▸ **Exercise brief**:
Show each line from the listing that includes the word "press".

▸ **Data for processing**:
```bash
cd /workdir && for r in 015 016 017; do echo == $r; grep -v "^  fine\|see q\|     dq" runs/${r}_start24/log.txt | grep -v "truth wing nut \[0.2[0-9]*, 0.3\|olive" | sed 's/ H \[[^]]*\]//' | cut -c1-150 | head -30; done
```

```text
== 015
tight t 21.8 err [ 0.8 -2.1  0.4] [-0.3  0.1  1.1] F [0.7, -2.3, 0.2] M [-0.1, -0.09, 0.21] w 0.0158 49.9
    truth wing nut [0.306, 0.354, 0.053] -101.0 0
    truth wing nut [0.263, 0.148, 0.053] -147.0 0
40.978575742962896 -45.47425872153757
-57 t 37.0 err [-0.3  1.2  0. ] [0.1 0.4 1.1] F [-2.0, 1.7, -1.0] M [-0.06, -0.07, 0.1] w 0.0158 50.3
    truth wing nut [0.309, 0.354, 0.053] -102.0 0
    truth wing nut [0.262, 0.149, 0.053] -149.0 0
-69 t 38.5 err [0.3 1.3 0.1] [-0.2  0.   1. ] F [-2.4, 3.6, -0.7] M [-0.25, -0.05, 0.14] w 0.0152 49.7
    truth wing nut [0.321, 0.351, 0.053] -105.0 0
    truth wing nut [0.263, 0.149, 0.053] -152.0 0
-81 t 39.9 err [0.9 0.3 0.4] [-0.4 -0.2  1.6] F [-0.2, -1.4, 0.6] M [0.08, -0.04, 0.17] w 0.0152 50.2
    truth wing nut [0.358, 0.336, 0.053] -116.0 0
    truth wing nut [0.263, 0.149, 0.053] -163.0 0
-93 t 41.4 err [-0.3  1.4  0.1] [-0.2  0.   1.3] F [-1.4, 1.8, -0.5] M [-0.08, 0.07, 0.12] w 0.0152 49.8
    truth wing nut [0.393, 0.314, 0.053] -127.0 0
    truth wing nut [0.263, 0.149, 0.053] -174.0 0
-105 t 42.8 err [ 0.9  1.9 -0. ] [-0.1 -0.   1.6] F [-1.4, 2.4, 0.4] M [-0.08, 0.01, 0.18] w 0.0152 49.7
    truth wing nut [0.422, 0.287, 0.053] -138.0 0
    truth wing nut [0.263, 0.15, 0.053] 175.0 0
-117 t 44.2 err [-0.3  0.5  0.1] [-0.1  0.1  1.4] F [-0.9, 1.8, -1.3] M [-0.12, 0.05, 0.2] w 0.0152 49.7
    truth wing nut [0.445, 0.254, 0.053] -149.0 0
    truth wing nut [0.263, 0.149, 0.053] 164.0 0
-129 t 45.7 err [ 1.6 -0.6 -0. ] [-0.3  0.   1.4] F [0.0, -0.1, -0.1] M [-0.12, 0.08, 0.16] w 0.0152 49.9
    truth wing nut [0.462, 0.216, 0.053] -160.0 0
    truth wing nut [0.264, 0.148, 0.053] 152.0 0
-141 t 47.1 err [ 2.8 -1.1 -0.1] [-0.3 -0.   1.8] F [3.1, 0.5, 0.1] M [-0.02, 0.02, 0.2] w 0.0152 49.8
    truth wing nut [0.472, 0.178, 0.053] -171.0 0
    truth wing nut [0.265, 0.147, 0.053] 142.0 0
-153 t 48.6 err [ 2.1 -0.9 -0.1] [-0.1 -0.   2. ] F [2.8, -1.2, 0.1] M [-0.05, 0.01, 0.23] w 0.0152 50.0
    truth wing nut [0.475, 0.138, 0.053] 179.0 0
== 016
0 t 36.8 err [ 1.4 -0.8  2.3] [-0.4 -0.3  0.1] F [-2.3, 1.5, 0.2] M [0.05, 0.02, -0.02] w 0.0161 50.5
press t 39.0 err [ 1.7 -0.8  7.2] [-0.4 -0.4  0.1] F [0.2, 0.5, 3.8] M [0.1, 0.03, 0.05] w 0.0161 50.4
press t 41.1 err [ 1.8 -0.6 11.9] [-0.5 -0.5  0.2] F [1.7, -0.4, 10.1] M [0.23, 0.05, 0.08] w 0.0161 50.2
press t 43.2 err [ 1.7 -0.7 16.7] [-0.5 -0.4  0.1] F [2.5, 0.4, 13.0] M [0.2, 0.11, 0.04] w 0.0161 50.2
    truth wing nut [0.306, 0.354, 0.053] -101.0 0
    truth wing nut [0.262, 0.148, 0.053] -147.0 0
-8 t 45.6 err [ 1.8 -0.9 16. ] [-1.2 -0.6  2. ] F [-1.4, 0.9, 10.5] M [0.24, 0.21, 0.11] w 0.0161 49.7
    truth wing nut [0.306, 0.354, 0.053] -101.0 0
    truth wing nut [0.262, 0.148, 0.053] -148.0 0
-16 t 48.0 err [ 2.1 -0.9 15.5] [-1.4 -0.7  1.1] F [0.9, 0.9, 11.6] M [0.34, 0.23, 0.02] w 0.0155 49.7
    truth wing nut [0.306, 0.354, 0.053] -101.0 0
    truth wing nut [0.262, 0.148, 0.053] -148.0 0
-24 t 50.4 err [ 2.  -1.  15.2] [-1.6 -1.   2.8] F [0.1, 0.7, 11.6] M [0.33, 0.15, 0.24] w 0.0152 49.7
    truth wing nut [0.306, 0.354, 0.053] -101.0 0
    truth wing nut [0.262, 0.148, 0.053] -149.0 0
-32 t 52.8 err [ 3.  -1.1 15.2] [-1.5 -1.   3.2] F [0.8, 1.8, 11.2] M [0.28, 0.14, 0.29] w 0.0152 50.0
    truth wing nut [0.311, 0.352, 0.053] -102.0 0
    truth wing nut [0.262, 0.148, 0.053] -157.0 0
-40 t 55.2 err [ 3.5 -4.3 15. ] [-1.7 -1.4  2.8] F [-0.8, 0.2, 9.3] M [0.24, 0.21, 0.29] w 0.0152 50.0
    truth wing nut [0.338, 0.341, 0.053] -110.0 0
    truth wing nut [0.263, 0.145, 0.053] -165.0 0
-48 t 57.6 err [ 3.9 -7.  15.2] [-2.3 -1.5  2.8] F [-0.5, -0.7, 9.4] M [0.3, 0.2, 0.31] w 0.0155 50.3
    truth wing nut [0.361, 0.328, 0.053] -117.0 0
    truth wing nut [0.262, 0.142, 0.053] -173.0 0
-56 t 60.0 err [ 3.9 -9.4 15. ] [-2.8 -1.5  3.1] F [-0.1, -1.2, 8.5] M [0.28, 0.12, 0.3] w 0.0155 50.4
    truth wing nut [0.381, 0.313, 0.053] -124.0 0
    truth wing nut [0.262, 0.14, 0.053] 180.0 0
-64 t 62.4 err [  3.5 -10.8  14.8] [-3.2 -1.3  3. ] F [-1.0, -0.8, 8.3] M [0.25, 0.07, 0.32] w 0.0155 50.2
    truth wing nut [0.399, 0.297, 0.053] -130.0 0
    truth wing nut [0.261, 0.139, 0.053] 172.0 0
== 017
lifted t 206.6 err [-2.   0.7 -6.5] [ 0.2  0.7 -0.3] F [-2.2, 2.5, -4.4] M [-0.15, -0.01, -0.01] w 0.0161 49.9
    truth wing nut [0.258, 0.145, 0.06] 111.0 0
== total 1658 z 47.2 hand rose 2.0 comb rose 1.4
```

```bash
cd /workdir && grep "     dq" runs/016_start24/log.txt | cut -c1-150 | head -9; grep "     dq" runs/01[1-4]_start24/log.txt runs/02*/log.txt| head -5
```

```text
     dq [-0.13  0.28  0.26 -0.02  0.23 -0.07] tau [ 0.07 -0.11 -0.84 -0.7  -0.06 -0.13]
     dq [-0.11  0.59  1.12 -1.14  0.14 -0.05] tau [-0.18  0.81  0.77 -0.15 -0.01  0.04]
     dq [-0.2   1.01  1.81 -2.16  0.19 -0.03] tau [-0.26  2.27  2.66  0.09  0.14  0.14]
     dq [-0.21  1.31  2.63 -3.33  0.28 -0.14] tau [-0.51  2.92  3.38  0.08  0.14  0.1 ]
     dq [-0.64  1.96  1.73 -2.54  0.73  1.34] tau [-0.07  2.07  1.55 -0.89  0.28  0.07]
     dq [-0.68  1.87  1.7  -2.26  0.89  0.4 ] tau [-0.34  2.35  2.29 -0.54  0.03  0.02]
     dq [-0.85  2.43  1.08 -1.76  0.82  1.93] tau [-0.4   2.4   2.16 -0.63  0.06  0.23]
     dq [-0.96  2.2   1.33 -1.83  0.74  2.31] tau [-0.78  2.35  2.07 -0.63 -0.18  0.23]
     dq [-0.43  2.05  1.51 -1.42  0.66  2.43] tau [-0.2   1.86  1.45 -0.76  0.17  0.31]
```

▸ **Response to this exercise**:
press t 39.0 err [ 1.7 -0.8  7.2] [-0.4 -0.4  0.1] F [0.2, 0.5, 3.8] M [0.1, 0.03, 0.05] w 0.0161 50.4
press t 41.1 err [ 1.8 -0.6 11.9] [-0.5 -0.5  0.2] F [1.7, -0.4, 10.1] M [0.23, 0.05, 0.08] w 0.0161 50.2
press t 43.2 err [ 1.7 -0.7 16.7] [-0.5 -0.4  0.1] F [2.5, 0.4, 13.0] M [0.2, 0.11, 0.04] w 0.0161 50.2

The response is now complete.